Click here for search results

Module 12 - Agriculture Sector Program Lending


The Agriculture Sector Program (ASP), a sector approach to development, is a medium- to long-term national program specifically for agriculture. The formulation, scope, and sequencing of an ASP depends on the depth of the country’s private sector, the status of its policy framework, and its institutional capacity to plan and implement a development program. Donors support government priorities as contained in the program. This eliminates the fragmentation, duplication, and lack of country ownership common under the conventional project investment approach. Donor involvement should include technical assistance for capacity building (through training of preparation and management teams, workshops, and other activities), sector studies, and developing information and communication systems.

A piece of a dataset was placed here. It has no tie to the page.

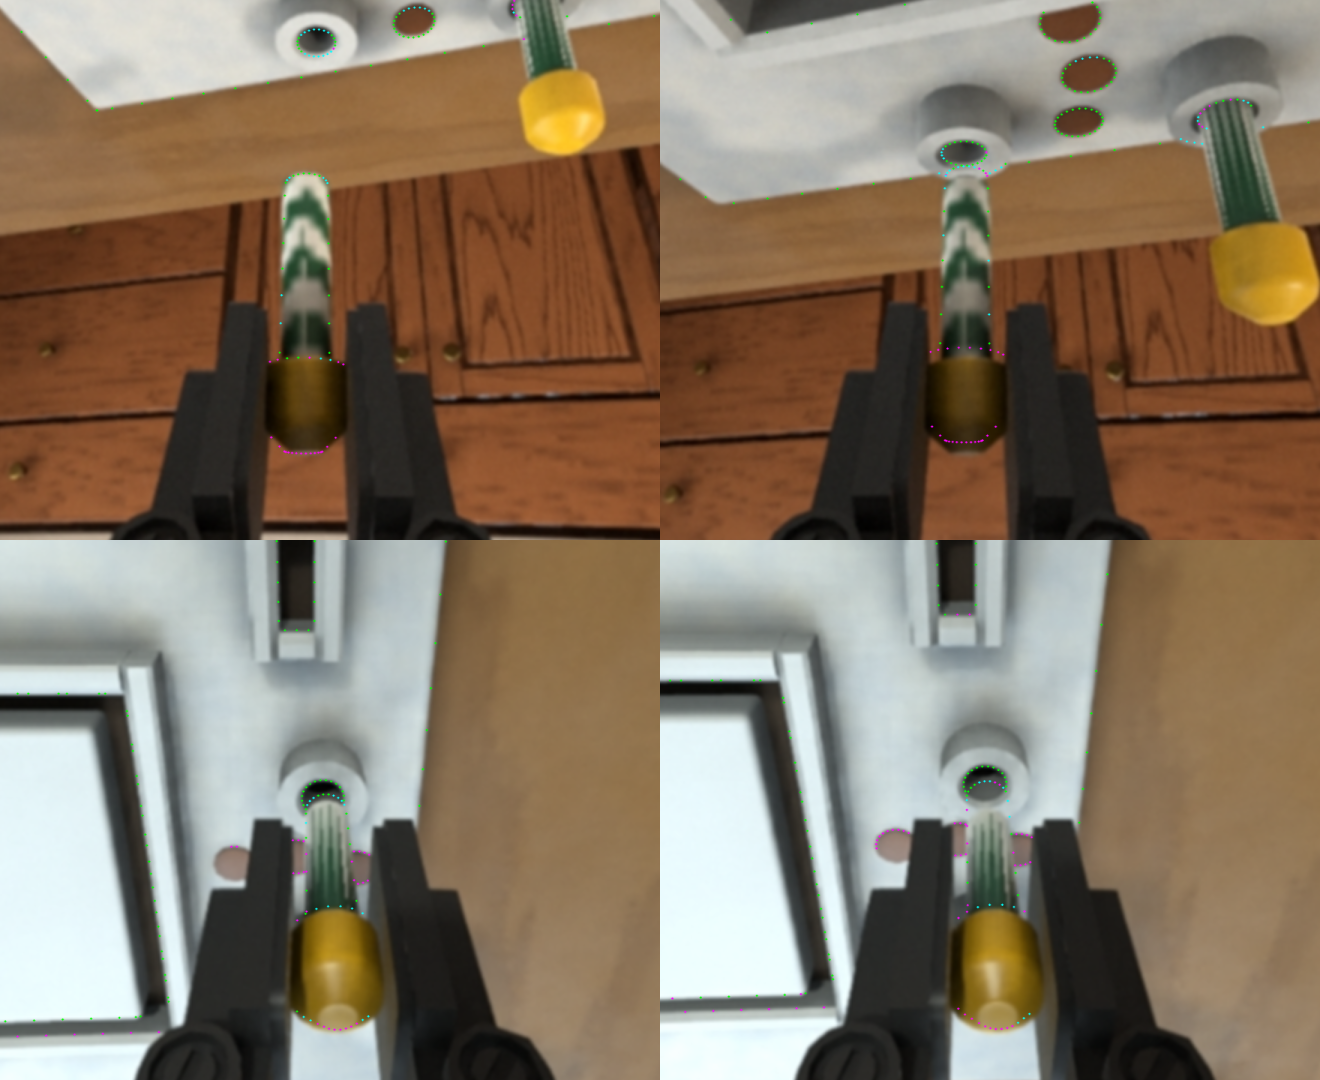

In many countries, the effectiveness of donor assistance to agriculture has been less than satisfactory. An important reason is that when aid is delivered through a variety of projects, it results in a fragmented approach to agricultural development. Even if individual projects are well designed, the multiplicity of donors, objectives, management systems, and procedures make it difficult for sector managers to absorb and manage aid efficiently. Often donors have taken the lead in identifying, designing, and implementing projects. Although they do so with good intentions, this does little to help the country develop capacity or foster a sense of ownership of its development projects.

Sectorwide Programs in Agriculture

Sectorwide programs in agriculture, as in other sectors, function as an umbrella to help ensure the coherence of donor-supported government activities. Sector program approaches support a single sector policy and expenditure program, under government leadership, adopting uniform procedures to disburse and account for all funds. A sector program is defined as one that covers all the activities in a given sector (often used to mean all the activities of a government ministry’s budgetary programs). A sectorwide program: (1) is sectorwide in scope or coverage; (2) is based on a coherent sector policy framework; (3) is prepared and managed by local stakeholders; (4) includes program participation by all major donors, thus avoiding duplication and conflict with other donor projects; (5) adopts, to the extent possible, the same arrangements for accounting, budgeting, procurement, and progress reporting, for all donors; and (6) is in line with the country’s institutional capacity.

Benefits

Evidence suggests that projects perform significantly worse in situations of macroeconomic instability. However, stand-alone projects are ill-equipped to initiate macroeconomic reform, and adjustment lending, although suited to addressing “stroke of the pen reforms” (such as export tariff elimination), is not very successful in dealing with complex issues requiring longer gestation periods (for example, privatization of parastatals). ASP combines reforms in key sectoral policies, expenditure patterns, and institutions with financing for a sectoral expenditure program with a longer-term horizon.